Diverge/Converge

Know when to open up and when to close in.

Two modes of thinking for two different moments. Diverge when you need more options. Converge when you need a decision.

What this is

Two sets of prompts designed for different stages of thinking. Divergent prompts help you resist premature closure, generate more options, and explore the edges. Convergent prompts help you evaluate, eliminate, and commit with clarity.

Most teams get stuck in one mode or the other—either endlessly exploring without deciding, or deciding too fast without exploring. This tool makes the shift deliberate.

When to diverge

  • At the start of a problem, before narrowing toward solutions
  • When the first option feels too obvious or safe
  • When the team is converging too fast and shutting down ideas
  • Before committing to a direction you might regret narrowing toward
  • When you sense there's a better option you haven't thought of yet

When to converge

  • After you've generated enough options and need to choose
  • When exploration is becoming procrastination or indecision
  • When the cost of delaying a decision is higher than the risk of choosing
  • Before executing, to surface final doubts and commit with confidence
  • When you need to cut scope, prioritize, or say no to good ideas

How it works

Choose the mode that matches where you are. If you're exploring, use divergent prompts to resist early closure. If you're deciding, use convergent prompts to evaluate and commit. Don't mix them—trying to diverge and converge simultaneously is how teams get stuck.
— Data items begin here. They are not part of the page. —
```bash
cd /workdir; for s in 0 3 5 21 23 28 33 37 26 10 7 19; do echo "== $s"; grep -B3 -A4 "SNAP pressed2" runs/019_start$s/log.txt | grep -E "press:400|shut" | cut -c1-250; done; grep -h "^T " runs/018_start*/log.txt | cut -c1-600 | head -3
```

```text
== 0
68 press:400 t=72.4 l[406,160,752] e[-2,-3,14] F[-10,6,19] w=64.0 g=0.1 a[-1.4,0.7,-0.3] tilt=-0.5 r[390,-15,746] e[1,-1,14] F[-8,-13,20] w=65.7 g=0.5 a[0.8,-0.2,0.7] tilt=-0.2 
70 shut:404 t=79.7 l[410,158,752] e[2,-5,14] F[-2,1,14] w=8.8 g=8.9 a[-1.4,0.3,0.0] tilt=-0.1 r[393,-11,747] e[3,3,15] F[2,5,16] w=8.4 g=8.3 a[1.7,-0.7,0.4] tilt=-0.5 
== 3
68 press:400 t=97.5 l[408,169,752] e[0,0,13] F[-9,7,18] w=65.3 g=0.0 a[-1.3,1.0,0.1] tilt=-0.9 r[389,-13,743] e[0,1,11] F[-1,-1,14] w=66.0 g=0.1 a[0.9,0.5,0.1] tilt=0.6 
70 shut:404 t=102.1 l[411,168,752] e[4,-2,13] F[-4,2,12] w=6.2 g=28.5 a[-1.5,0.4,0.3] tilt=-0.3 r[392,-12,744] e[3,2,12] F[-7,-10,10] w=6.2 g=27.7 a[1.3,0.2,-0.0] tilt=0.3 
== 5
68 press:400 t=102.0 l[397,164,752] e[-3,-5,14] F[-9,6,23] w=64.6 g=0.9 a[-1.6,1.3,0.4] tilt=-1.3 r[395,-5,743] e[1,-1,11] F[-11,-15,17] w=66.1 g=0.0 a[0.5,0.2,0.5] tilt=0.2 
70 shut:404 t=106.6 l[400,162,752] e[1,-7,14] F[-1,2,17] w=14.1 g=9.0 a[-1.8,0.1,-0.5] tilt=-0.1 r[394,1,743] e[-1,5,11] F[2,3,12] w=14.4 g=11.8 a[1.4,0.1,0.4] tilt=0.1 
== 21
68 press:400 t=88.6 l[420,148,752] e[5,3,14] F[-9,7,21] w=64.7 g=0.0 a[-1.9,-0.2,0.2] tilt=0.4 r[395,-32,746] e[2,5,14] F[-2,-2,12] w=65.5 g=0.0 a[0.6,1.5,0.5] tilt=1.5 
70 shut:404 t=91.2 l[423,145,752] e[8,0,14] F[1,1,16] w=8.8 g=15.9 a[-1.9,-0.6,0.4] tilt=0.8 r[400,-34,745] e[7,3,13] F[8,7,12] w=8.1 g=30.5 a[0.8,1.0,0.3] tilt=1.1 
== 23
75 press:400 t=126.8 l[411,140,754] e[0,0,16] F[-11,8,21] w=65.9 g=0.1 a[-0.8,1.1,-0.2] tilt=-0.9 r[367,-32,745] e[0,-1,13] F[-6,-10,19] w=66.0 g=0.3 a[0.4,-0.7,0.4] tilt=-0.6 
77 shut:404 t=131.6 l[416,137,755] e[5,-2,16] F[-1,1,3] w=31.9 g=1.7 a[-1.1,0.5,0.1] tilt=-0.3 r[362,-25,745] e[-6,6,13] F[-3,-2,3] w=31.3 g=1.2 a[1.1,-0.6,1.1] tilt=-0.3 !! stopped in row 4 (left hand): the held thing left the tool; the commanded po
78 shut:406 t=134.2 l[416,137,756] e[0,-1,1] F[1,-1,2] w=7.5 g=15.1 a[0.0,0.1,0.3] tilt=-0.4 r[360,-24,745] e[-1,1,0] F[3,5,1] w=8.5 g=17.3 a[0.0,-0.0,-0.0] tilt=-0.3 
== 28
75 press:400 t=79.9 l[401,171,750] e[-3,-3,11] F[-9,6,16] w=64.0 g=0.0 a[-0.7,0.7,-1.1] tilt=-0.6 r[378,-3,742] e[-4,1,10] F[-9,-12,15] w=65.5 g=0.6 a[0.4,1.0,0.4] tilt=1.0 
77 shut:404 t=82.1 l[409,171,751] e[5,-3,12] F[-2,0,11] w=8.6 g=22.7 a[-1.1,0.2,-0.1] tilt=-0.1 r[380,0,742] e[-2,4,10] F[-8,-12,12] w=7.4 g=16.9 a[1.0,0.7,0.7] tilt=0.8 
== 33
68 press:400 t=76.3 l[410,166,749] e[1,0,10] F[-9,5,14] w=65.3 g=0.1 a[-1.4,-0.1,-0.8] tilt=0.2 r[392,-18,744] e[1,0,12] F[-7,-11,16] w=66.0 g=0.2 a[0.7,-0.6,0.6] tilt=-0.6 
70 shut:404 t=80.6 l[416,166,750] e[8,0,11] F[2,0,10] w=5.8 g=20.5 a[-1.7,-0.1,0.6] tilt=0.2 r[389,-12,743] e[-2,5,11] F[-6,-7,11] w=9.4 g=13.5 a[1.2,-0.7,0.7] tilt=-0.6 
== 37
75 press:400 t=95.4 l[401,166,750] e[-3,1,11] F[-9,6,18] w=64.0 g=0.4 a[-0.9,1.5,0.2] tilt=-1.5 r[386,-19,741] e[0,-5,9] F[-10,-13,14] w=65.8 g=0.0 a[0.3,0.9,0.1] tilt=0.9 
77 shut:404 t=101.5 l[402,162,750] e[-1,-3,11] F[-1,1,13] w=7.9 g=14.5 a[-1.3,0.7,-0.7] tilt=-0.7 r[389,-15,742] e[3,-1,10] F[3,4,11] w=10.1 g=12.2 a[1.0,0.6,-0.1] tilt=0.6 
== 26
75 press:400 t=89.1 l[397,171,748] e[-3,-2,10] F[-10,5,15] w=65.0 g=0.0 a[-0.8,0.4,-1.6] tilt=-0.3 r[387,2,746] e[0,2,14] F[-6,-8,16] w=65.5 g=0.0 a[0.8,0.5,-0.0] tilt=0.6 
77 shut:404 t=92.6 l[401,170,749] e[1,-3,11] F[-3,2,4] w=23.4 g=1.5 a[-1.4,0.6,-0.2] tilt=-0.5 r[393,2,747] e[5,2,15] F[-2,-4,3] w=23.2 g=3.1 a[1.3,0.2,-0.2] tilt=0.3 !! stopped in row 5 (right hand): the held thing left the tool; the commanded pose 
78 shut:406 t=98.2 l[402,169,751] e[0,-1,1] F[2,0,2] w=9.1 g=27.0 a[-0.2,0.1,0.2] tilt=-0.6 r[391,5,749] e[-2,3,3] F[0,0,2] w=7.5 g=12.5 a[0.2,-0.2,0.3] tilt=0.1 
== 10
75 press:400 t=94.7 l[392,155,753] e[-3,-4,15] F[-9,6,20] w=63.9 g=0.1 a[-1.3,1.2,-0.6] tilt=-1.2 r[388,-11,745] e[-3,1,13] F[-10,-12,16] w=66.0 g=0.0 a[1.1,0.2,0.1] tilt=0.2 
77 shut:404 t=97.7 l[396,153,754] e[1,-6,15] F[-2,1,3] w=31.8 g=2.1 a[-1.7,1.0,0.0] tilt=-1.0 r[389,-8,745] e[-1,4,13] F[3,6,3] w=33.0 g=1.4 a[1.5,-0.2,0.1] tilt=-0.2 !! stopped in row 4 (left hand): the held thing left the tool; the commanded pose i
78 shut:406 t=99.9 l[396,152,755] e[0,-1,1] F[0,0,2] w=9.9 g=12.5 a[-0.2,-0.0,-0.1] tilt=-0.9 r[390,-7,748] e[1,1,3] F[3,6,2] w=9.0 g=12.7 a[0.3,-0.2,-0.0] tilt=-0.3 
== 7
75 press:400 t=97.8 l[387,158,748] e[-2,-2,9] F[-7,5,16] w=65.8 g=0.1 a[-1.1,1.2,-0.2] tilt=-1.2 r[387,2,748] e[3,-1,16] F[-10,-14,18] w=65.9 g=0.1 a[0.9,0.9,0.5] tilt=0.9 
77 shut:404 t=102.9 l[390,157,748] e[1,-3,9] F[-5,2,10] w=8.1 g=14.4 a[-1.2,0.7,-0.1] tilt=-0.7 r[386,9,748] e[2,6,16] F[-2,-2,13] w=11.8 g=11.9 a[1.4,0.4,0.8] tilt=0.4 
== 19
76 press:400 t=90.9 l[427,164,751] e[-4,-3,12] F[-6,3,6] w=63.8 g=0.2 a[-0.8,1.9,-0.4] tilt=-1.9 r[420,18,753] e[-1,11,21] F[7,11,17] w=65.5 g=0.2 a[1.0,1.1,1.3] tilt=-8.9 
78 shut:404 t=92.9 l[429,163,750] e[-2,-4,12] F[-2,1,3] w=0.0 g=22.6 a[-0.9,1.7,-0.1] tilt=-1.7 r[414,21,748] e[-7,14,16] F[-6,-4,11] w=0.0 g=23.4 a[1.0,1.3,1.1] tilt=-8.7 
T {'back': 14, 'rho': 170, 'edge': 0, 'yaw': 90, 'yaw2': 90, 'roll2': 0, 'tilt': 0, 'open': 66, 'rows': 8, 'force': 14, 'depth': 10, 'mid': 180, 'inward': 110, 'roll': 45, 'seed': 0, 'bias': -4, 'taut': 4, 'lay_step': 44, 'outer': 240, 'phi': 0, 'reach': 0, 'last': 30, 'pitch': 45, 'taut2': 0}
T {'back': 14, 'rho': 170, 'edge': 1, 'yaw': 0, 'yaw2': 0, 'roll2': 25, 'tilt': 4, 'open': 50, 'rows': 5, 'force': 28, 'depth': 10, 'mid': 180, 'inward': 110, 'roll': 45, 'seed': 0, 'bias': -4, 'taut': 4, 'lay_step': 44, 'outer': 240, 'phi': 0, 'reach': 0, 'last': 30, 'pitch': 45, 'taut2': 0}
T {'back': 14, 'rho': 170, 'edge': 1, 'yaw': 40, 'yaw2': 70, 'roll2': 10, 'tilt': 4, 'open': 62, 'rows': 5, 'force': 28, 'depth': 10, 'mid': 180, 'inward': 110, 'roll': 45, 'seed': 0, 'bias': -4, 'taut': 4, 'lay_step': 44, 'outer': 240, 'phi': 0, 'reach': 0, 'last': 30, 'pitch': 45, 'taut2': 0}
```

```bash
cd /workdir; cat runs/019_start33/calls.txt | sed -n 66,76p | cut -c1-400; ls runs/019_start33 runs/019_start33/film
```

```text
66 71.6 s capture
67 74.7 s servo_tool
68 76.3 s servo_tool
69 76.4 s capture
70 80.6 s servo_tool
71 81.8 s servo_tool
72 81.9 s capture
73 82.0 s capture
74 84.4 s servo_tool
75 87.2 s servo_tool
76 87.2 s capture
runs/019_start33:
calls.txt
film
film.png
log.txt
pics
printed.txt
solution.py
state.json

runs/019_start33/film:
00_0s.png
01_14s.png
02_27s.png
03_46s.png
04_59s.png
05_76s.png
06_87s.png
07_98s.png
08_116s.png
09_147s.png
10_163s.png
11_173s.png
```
Work through the prompts one at a time. Take notes. Some questions will feel more relevant than others—that's expected. Skip what doesn't apply.

Who this is for

Teams making product, design, or strategic decisions. Anyone who needs help shifting between exploration and decision-making. Facilitators who want to signal mode shifts clearly. Solo thinkers who want structured prompts for opening up or closing in.